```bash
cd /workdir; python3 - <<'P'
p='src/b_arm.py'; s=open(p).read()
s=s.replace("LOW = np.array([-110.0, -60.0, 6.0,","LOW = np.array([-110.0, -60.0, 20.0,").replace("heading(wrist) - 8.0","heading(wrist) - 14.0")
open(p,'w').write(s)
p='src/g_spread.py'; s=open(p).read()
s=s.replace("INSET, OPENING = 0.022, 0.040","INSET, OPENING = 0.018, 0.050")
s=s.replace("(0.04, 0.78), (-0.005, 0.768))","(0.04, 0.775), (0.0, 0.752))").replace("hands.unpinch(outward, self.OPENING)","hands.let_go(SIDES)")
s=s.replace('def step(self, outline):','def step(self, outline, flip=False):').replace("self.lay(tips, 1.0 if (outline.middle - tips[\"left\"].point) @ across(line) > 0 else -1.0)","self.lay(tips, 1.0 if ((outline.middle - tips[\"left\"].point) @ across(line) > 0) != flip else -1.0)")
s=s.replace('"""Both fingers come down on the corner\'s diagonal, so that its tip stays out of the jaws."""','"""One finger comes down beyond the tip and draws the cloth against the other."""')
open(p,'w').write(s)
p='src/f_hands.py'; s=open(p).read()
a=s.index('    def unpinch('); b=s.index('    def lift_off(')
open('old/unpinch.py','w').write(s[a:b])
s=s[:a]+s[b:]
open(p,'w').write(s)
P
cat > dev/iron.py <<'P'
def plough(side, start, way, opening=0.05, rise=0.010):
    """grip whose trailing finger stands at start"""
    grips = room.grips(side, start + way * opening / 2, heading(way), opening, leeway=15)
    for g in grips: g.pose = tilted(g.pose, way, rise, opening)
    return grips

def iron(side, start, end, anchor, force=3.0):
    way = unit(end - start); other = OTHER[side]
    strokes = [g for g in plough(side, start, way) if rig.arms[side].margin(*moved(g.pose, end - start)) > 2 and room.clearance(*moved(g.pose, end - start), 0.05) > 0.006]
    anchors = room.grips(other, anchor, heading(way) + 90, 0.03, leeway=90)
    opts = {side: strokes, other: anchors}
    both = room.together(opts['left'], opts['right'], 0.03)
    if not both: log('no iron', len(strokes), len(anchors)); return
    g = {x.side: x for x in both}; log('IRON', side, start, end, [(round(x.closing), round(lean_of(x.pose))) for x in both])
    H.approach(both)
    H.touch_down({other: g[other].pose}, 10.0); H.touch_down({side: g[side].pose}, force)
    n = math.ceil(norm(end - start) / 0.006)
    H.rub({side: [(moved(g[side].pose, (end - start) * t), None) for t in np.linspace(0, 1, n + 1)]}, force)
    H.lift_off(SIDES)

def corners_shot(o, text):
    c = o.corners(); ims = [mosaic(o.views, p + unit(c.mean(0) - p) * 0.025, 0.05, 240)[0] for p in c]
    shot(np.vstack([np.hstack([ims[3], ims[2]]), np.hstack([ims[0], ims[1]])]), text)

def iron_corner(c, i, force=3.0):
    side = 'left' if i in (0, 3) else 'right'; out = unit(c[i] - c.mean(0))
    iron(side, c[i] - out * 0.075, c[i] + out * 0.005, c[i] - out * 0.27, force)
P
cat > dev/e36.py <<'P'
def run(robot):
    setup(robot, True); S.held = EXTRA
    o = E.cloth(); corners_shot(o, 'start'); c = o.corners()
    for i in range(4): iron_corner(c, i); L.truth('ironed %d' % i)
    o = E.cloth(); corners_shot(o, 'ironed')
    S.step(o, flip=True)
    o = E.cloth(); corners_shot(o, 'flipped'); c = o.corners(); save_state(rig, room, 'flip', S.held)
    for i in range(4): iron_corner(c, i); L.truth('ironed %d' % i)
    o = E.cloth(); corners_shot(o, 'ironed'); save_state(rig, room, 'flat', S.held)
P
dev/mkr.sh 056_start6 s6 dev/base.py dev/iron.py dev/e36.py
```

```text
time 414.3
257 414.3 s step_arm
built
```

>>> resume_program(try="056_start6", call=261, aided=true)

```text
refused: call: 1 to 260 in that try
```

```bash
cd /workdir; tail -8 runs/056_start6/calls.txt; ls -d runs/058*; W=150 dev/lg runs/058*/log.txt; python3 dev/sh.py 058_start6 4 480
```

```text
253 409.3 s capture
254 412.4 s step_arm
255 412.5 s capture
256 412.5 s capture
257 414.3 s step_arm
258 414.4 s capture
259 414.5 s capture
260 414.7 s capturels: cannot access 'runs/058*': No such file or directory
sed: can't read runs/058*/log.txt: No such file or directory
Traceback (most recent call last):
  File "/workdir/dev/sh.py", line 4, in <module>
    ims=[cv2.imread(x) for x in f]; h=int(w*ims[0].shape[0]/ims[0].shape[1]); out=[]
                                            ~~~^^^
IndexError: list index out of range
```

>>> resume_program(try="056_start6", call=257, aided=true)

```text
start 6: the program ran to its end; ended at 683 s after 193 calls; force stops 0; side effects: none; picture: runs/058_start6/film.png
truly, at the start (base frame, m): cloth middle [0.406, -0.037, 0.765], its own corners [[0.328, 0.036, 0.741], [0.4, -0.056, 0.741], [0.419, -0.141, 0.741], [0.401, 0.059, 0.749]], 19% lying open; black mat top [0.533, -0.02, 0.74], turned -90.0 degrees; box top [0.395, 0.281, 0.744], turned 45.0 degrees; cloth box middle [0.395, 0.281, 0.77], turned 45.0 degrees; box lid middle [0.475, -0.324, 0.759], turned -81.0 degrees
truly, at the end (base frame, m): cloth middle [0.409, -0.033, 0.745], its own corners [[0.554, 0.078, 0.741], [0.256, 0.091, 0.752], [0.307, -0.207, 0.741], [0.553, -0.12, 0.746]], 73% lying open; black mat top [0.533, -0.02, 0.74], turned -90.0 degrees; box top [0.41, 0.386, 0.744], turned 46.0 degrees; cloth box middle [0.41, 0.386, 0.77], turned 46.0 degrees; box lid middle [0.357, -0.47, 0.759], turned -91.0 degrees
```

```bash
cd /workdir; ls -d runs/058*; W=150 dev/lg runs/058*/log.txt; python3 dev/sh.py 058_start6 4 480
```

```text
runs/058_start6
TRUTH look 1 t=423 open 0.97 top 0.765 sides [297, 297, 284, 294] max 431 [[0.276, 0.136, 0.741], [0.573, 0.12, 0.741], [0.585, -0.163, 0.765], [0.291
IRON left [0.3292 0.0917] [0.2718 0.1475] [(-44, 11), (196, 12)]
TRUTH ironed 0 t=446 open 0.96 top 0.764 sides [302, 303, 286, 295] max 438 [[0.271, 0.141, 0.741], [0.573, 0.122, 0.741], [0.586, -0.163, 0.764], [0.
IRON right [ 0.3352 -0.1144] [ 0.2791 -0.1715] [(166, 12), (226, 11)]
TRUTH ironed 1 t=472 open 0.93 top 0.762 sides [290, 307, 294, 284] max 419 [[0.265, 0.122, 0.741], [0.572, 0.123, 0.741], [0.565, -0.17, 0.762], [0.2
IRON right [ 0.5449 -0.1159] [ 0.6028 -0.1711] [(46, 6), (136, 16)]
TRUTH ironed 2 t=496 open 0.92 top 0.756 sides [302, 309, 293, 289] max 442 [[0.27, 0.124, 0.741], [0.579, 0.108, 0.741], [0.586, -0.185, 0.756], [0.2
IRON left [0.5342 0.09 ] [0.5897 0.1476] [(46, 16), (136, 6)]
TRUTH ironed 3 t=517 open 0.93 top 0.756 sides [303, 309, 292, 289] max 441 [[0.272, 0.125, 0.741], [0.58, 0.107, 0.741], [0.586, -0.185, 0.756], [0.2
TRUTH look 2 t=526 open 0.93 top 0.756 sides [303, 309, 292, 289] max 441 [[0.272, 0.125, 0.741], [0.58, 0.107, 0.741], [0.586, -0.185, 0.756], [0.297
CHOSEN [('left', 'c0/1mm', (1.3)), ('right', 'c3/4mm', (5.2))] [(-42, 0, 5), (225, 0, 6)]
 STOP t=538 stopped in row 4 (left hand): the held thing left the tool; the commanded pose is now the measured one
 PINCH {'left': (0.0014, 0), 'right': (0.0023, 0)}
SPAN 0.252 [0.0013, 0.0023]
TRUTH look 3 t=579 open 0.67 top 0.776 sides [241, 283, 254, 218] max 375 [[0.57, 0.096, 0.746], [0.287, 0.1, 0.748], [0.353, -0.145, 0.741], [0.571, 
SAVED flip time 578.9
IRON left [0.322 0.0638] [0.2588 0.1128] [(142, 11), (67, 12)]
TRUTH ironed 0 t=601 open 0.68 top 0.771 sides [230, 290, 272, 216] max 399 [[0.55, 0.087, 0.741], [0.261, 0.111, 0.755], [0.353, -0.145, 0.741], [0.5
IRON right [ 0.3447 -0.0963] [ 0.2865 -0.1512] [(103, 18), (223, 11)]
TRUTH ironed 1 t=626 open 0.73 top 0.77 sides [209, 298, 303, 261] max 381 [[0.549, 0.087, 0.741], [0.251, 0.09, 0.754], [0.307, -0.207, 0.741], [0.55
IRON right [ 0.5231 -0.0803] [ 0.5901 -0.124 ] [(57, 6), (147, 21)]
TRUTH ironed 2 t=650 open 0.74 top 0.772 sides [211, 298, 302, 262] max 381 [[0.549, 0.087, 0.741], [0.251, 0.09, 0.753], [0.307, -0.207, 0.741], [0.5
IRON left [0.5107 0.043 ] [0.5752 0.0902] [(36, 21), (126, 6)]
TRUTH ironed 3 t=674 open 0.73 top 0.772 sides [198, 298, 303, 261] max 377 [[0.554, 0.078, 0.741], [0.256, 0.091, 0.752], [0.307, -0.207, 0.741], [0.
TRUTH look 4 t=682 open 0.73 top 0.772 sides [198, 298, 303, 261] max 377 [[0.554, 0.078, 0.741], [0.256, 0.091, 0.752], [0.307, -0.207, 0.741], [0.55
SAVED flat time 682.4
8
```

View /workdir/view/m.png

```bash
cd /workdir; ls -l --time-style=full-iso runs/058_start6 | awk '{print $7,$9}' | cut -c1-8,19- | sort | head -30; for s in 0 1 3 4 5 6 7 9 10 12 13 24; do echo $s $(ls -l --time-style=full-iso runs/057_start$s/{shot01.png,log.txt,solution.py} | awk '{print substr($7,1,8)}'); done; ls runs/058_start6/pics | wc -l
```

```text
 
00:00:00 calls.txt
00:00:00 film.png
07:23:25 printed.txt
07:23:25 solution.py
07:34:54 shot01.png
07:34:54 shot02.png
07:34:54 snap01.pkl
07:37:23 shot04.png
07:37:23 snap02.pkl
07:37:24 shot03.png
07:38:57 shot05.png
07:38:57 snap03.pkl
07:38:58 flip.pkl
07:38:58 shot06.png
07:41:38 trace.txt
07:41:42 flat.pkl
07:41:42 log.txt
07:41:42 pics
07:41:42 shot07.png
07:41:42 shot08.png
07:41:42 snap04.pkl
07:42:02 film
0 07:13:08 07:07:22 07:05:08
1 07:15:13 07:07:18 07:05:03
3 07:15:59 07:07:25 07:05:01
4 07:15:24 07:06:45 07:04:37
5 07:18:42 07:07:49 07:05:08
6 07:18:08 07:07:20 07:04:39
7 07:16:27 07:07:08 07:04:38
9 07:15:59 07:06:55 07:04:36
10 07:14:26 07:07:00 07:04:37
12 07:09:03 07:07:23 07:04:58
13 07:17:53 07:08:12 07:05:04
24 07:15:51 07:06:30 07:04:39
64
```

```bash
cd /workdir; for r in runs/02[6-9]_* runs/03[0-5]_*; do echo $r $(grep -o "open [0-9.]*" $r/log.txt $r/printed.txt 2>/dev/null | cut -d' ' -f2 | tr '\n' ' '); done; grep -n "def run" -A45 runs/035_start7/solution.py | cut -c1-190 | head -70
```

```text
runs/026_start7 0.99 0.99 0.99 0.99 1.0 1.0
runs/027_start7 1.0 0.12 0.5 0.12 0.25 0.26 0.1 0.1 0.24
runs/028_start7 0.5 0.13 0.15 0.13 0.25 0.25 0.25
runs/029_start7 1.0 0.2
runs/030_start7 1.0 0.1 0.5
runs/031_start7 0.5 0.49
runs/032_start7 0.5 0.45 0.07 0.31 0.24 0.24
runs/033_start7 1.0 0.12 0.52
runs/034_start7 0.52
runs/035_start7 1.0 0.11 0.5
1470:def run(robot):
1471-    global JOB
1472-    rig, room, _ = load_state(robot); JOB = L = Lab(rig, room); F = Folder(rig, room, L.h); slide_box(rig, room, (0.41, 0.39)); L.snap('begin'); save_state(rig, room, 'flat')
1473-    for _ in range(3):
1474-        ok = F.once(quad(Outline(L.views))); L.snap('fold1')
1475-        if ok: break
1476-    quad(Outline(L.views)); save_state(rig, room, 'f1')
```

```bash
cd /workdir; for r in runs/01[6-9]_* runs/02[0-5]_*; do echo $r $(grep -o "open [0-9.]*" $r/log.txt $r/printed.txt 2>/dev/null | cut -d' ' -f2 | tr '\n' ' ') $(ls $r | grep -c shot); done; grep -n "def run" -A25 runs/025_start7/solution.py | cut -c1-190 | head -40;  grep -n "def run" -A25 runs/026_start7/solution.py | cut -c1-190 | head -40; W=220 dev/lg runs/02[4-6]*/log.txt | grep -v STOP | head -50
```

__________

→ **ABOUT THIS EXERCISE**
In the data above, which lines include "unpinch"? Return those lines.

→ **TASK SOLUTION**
s=s.replace("(0.04, 0.78), (-0.005, 0.768))","(0.04, 0.775), (0.0, 0.752))").replace("hands.unpinch(outward, self.OPENING)","hands.let_go(SIDES)")
a=s.index('    def unpinch('); b=s.index('    def lift_off(')
open('old/unpinch.py','w').write(s[a:b])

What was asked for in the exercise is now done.